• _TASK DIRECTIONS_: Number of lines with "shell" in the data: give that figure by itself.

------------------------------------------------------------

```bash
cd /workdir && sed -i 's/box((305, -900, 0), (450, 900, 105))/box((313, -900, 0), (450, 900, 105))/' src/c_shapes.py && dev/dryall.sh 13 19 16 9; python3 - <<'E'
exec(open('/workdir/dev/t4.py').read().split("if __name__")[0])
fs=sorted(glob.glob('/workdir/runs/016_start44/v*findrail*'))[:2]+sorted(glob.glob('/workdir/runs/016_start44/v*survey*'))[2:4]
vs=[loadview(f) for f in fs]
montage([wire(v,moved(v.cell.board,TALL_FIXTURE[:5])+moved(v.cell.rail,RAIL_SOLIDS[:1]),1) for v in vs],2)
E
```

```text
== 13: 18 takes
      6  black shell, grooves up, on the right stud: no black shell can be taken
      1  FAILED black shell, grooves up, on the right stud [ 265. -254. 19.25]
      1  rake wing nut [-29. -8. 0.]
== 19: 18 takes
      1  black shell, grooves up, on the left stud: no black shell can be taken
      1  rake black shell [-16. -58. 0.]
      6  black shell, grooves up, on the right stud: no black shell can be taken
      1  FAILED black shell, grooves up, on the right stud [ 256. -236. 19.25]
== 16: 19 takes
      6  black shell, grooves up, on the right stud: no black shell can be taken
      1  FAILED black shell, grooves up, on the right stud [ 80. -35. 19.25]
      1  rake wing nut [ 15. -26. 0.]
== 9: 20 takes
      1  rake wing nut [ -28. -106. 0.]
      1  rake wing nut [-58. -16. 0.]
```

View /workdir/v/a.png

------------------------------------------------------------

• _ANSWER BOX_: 8